SULAIMANIYA, northern Iraq - As attacks against US targets in central Iraq increase, many factors in the north and south are combining to add to the woes of the US occupiers, the US-appointed administration, and their supporters.

Intelligence sources in the northern city of Sulaimaniya say that those resisting the US presence are on a steep learning curve and that their attacks will become more organized and ruthless.

According to the local sources, a terror network in northern cities, including Kirkuk and Mosul, is set to begin operations against US troops and those Iraqis who support them. News of the northern network emerged during meetings earlier this week between local intelligence officials of Iraqi Kurdistan and US intelligence.

At the same time, the sources say that several members of the Pakistan-based Ansarul Islam militant group have been arrested in Sulaimaniya and Irbil, where they were been holed up along with foreign comrades. Most of the group's members have now moved to Mosul and Kirkuk.

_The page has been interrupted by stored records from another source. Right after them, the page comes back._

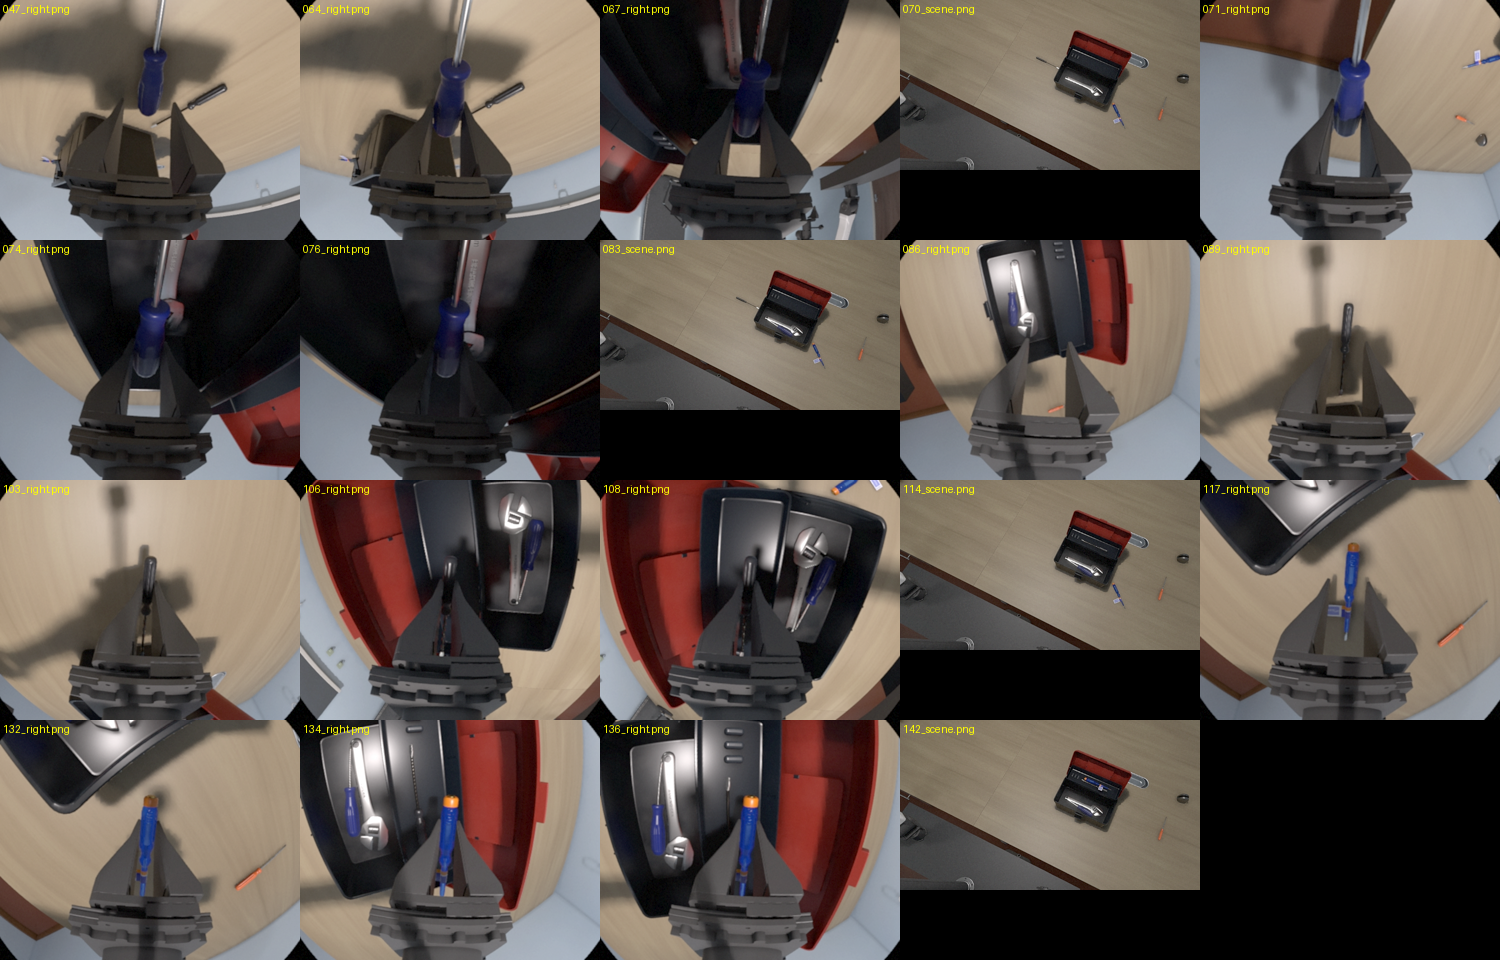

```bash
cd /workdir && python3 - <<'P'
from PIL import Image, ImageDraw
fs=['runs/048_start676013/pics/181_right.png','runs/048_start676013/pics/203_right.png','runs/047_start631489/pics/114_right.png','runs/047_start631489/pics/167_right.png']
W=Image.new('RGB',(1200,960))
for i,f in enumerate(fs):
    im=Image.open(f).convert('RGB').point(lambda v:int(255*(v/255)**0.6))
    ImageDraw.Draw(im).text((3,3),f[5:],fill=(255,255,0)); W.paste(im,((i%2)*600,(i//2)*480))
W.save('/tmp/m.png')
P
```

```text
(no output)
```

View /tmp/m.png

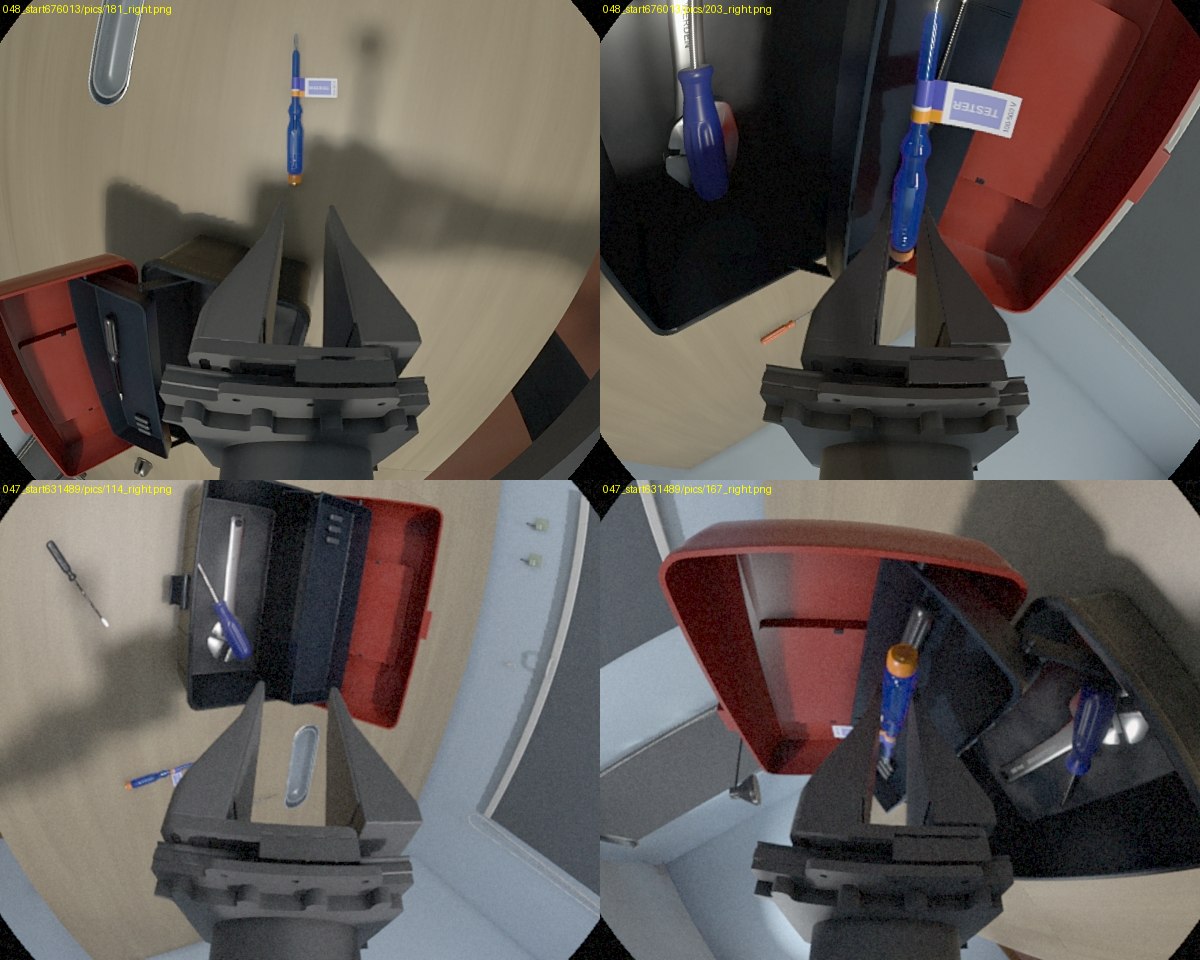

There has been a dramatic increase in attacks against US forces, and casualties, in the past few days. Intelligence officials believe that the failure of US troops to apprehend the attackers is due to the lack of a local intelligence network. Work has now commenced on setting up a nation-wide infrastructure to counter the attacks. Initially, Peshmergas (Kurdish militia) will patrol the Kurdish region, while the pace of recruitment for the Iraqi army has been intensified in the cities of Mosul, Basra and others. According to a US official, the idea is to raise a force of 12,000 which would serve as a paramilitary force under the US military and help the foreign coalition forces hunt down members of the resistance movement.

In the south of Iraq, meanwhile, the growing number of anti-US demonstrations is seen as a possible spark for violence. A US official says: "The Islamic groups in Karbala and other southern cities have been advised to keep their demonsrations peaceful and restricted. If these demonstrations continue to be violent and to be held every day, US forces would consider them as a threat for them and would be justified in taking action."

According to US authorities the emerging personality of firebrand Moqtada Sadr, a Shi'ite imam, is widely seen as a new threat in southern Iraq. The new administration is skeptical about his real designs as he does not seem to be interested in politics but to be motivated by extreme religious obsessions. His followers consider him a mehdi (a promised messiah before the arrival of Christ, according to Islamic faith) and he seems to encourage these trends. There are suspicions that he is stirring up anti-US sentiment with his vehement speeches to further his religious ends.

Since US President George W Bush declared the end of the war, anti-US resistance has taken on new faces. Trained Republican Guards and fedayeen have regrouped, and Sunni Islamic groups have formed circles of resistance. So far, the Shi'ites have been watching and waiting. The belief had been that if they were given adequate representation in a new administration, they would be unlikely to go against US interests. However, the emegence of a figure like Moqtada Sadr reveals that there are many ambitious men in the southern region who have big obsessions and designs and they are growing in appeal in the Shi'ite community.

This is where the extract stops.